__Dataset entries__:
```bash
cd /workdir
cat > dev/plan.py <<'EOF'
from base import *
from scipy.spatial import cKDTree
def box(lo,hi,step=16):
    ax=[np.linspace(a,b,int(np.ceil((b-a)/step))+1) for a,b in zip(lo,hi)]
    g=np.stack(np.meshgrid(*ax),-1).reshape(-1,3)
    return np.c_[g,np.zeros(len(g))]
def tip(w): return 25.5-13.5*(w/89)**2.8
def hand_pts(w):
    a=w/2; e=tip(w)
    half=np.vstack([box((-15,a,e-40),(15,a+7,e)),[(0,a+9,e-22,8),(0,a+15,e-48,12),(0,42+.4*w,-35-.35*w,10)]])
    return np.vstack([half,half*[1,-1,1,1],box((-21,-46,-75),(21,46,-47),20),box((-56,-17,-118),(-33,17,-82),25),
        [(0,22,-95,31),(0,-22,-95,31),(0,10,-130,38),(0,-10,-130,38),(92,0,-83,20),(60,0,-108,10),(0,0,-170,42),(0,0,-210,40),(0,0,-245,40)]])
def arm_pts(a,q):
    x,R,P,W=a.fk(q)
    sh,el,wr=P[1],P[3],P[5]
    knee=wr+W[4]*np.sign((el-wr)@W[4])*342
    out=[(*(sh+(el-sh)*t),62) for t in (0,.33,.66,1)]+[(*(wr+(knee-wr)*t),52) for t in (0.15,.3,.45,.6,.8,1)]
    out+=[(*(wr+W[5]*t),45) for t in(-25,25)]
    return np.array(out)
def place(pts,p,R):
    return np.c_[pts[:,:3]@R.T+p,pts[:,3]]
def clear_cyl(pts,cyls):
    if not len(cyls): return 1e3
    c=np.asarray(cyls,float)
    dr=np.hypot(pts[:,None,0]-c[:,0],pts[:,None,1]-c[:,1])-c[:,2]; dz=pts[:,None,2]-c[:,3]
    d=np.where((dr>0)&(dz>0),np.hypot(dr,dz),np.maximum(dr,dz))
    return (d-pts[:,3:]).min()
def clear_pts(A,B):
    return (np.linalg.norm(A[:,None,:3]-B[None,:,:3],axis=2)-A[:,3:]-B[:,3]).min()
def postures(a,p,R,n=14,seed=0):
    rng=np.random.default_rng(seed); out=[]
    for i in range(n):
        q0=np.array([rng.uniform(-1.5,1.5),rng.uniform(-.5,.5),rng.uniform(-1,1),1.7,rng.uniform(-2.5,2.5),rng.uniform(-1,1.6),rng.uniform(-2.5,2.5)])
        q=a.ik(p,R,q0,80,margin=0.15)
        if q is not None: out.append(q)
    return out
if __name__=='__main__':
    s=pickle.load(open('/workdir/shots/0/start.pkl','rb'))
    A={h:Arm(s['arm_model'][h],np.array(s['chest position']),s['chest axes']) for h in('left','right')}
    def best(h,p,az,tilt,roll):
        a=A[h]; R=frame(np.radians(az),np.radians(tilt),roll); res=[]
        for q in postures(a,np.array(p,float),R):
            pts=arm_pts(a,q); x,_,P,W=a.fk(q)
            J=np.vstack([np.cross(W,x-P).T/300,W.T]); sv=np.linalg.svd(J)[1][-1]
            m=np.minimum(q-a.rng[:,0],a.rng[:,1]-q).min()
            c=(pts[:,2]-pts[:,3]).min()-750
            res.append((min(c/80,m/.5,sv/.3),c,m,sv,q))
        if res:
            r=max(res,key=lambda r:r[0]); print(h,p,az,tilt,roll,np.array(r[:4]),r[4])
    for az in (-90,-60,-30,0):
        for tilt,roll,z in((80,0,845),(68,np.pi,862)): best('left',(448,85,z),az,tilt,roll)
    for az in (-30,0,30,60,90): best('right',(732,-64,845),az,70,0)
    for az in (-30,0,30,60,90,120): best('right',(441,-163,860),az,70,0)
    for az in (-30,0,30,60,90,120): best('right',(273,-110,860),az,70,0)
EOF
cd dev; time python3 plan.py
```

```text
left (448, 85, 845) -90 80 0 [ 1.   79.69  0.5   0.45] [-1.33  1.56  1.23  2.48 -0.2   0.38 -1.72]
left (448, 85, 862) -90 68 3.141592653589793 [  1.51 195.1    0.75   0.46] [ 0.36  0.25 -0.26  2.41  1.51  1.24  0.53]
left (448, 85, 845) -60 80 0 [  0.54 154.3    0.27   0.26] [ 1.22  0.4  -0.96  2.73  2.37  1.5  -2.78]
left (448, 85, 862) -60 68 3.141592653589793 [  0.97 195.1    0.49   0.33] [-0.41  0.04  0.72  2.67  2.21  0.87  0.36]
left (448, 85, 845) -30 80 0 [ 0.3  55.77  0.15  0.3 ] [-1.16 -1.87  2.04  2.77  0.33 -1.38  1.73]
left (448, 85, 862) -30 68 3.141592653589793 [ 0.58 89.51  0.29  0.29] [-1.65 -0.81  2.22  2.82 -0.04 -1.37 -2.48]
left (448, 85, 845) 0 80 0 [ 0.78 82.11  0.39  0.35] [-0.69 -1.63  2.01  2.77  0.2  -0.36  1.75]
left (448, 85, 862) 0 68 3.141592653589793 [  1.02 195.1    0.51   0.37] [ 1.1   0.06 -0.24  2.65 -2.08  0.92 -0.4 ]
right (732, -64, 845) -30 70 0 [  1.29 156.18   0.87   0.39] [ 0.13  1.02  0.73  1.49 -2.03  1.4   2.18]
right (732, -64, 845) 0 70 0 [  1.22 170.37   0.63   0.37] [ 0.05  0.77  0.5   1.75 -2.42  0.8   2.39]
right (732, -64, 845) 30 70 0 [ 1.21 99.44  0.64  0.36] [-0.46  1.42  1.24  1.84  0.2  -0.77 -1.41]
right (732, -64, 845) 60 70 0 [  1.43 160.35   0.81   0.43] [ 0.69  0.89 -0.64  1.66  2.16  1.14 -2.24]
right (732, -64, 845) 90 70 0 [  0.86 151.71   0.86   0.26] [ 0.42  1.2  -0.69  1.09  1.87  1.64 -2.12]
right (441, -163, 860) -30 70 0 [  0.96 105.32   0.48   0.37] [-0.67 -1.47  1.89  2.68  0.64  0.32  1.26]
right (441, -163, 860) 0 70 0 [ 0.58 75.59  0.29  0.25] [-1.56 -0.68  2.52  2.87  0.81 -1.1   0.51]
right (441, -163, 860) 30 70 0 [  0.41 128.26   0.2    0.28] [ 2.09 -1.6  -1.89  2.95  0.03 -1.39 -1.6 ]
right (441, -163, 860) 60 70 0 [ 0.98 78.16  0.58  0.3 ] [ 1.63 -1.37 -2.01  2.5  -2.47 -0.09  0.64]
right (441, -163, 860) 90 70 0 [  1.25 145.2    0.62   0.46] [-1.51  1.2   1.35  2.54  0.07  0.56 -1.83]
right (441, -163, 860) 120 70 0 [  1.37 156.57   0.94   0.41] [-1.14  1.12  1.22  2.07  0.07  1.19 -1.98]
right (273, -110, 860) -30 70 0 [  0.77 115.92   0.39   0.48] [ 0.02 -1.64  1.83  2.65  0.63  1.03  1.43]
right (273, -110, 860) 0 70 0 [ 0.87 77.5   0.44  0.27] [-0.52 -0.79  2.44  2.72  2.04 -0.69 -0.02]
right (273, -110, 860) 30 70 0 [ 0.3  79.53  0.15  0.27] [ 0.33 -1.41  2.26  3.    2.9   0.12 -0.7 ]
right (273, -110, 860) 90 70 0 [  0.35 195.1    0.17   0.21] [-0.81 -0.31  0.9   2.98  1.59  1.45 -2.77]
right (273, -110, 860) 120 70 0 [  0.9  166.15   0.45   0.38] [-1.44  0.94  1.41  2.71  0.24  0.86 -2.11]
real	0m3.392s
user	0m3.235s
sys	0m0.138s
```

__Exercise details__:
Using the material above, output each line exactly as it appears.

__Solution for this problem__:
```bash
cd /workdir
cat > dev/plan.py <<'EOF'
from base import *
from scipy.spatial import cKDTree
def box(lo,hi,step=16):
    ax=[np.linspace(a,b,int(np.ceil((b-a)/step))+1) for a,b in zip(lo,hi)]
    g=np.stack(np.meshgrid(*ax),-1).reshape(-1,3)
    return np.c_[g,np.zeros(len(g))]
def tip(w): return 25.5-13.5*(w/89)**2.8
def hand_pts(w):
    a=w/2; e=tip(w)
    half=np.vstack([box((-15,a,e-40),(15,a+7,e)),[(0,a+9,e-22,8),(0,a+15,e-48,12),(0,42+.4*w,-35-.35*w,10)]])
    return np.vstack([half,half*[1,-1,1,1],box((-21,-46,-75),(21,46,-47),20),box((-56,-17,-118),(-33,17,-82),25),
        [(0,22,-95,31),(0,-22,-95,31),(0,10,-130,38),(0,-10,-130,38),(92,0,-83,20),(60,0,-108,10),(0,0,-170,42),(0,0,-210,40),(0,0,-245,40)]])
def arm_pts(a,q):
    x,R,P,W=a.fk(q)
    sh,el,wr=P[1],P[3],P[5]
    knee=wr+W[4]*np.sign((el-wr)@W[4])*342
    out=[(*(sh+(el-sh)*t),62) for t in (0,.33,.66,1)]+[(*(wr+(knee-wr)*t),52) for t in (0.15,.3,.45,.6,.8,1)]
    out+=[(*(wr+W[5]*t),45) for t in(-25,25)]
    return np.array(out)
def place(pts,p,R):
    return np.c_[pts[:,:3]@R.T+p,pts[:,3]]
def clear_cyl(pts,cyls):
    if not len(cyls): return 1e3
    c=np.asarray(cyls,float)
    dr=np.hypot(pts[:,None,0]-c[:,0],pts[:,None,1]-c[:,1])-c[:,2]; dz=pts[:,None,2]-c[:,3]
    d=np.where((dr>0)&(dz>0),np.hypot(dr,dz),np.maximum(dr,dz))
    return (d-pts[:,3:]).min()
def clear_pts(A,B):
    return (np.linalg.norm(A[:,None,:3]-B[None,:,:3],axis=2)-A[:,3:]-B[:,3]).min()
def postures(a,p,R,n=14,seed=0):
    rng=np.random.default_rng(seed); out=[]
    for i in range(n):
        q0=np.array([rng.uniform(-1.5,1.5),rng.uniform(-.5,.5),rng.uniform(-1,1),1.7,rng.uniform(-2.5,2.5),rng.uniform(-1,1.6),rng.uniform(-2.5,2.5)])
        q=a.ik(p,R,q0,80,margin=0.15)
        if q is not None: out.append(q)
    return out
if __name__=='__main__':
    s=pickle.load(open('/workdir/shots/0/start.pkl','rb'))
    A={h:Arm(s['arm_model'][h],np.array(s['chest position']),s['chest axes']) for h in('left','right')}
    def best(h,p,az,tilt,roll):
        a=A[h]; R=frame(np.radians(az),np.radians(tilt),roll); res=[]
        for q in postures(a,np.array(p,float),R):
            pts=arm_pts(a,q); x,_,P,W=a.fk(q)
            J=np.vstack([np.cross(W,x-P).T/300,W.T]); sv=np.linalg.svd(J)[1][-1]
            m=np.minimum(q-a.rng[:,0],a.rng[:,1]-q).min()
            c=(pts[:,2]-pts[:,3]).min()-750
            res.append((min(c/80,m/.5,sv/.3),c,m,sv,q))
        if res:
            r=max(res,key=lambda r:r[0]); print(h,p,az,tilt,roll,np.array(r[:4]),r[4])
    for az in (-90,-60,-30,0):
        for tilt,roll,z in((80,0,845),(68,np.pi,862)): best('left',(448,85,z),az,tilt,roll)
    for az in (-30,0,30,60,90): best('right',(732,-64,845),az,70,0)
    for az in (-30,0,30,60,90,120): best('right',(441,-163,860),az,70,0)
    for az in (-30,0,30,60,90,120): best('right',(273,-110,860),az,70,0)
EOF
cd dev; time python3 plan.py
```

```text
left (448, 85, 845) -90 80 0 [ 1.   79.69  0.5   0.45] [-1.33  1.56  1.23  2.48 -0.2   0.38 -1.72]
left (448, 85, 862) -90 68 3.141592653589793 [  1.51 195.1    0.75   0.46] [ 0.36  0.25 -0.26  2.41  1.51  1.24  0.53]
left (448, 85, 845) -60 80 0 [  0.54 154.3    0.27   0.26] [ 1.22  0.4  -0.96  2.73  2.37  1.5  -2.78]
left (448, 85, 862) -60 68 3.141592653589793 [  0.97 195.1    0.49   0.33] [-0.41  0.04  0.72  2.67  2.21  0.87  0.36]
left (448, 85, 845) -30 80 0 [ 0.3  55.77  0.15  0.3 ] [-1.16 -1.87  2.04  2.77  0.33 -1.38  1.73]
left (448, 85, 862) -30 68 3.141592653589793 [ 0.58 89.51  0.29  0.29] [-1.65 -0.81  2.22  2.82 -0.04 -1.37 -2.48]
left (448, 85, 845) 0 80 0 [ 0.78 82.11  0.39  0.35] [-0.69 -1.63  2.01  2.77  0.2  -0.36  1.75]
left (448, 85, 862) 0 68 3.141592653589793 [  1.02 195.1    0.51   0.37] [ 1.1   0.06 -0.24  2.65 -2.08  0.92 -0.4 ]
right (732, -64, 845) -30 70 0 [  1.29 156.18   0.87   0.39] [ 0.13  1.02  0.73  1.49 -2.03  1.4   2.18]
right (732, -64, 845) 0 70 0 [  1.22 170.37   0.63   0.37] [ 0.05  0.77  0.5   1.75 -2.42  0.8   2.39]
right (732, -64, 845) 30 70 0 [ 1.21 99.44  0.64  0.36] [-0.46  1.42  1.24  1.84  0.2  -0.77 -1.41]
right (732, -64, 845) 60 70 0 [  1.43 160.35   0.81   0.43] [ 0.69  0.89 -0.64  1.66  2.16  1.14 -2.24]
right (732, -64, 845) 90 70 0 [  0.86 151.71   0.86   0.26] [ 0.42  1.2  -0.69  1.09  1.87  1.64 -2.12]
right (441, -163, 860) -30 70 0 [  0.96 105.32   0.48   0.37] [-0.67 -1.47  1.89  2.68  0.64  0.32  1.26]
right (441, -163, 860) 0 70 0 [ 0.58 75.59  0.29  0.25] [-1.56 -0.68  2.52  2.87  0.81 -1.1   0.51]
right (441, -163, 860) 30 70 0 [  0.41 128.26   0.2    0.28] [ 2.09 -1.6  -1.89  2.95  0.03 -1.39 -1.6 ]
right (441, -163, 860) 60 70 0 [ 0.98 78.16  0.58  0.3 ] [ 1.63 -1.37 -2.01  2.5  -2.47 -0.09  0.64]
right (441, -163, 860) 90 70 0 [  1.25 145.2    0.62   0.46] [-1.51  1.2   1.35  2.54  0.07  0.56 -1.83]
right (441, -163, 860) 120 70 0 [  1.37 156.57   0.94   0.41] [-1.14  1.12  1.22  2.07  0.07  1.19 -1.98]
right (273, -110, 860) -30 70 0 [  0.77 115.92   0.39   0.48] [ 0.02 -1.64  1.83  2.65  0.63  1.03  1.43]
right (273, -110, 860) 0 70 0 [ 0.87 77.5   0.44  0.27] [-0.52 -0.79  2.44  2.72  2.04 -0.69 -0.02]
right (273, -110, 860) 30 70 0 [ 0.3  79.53  0.15  0.27] [ 0.33 -1.41  2.26  3.    2.9   0.12 -0.7 ]
right (273, -110, 860) 90 70 0 [  0.35 195.1    0.17   0.21] [-0.81 -0.31  0.9   2.98  1.59  1.45 -2.77]
right (273, -110, 860) 120 70 0 [  0.9  166.15   0.45   0.38] [-1.44  0.94  1.41  2.71  0.24  0.86 -2.11]
real	0m3.392s
user	0m3.235s
sys	0m0.138s
```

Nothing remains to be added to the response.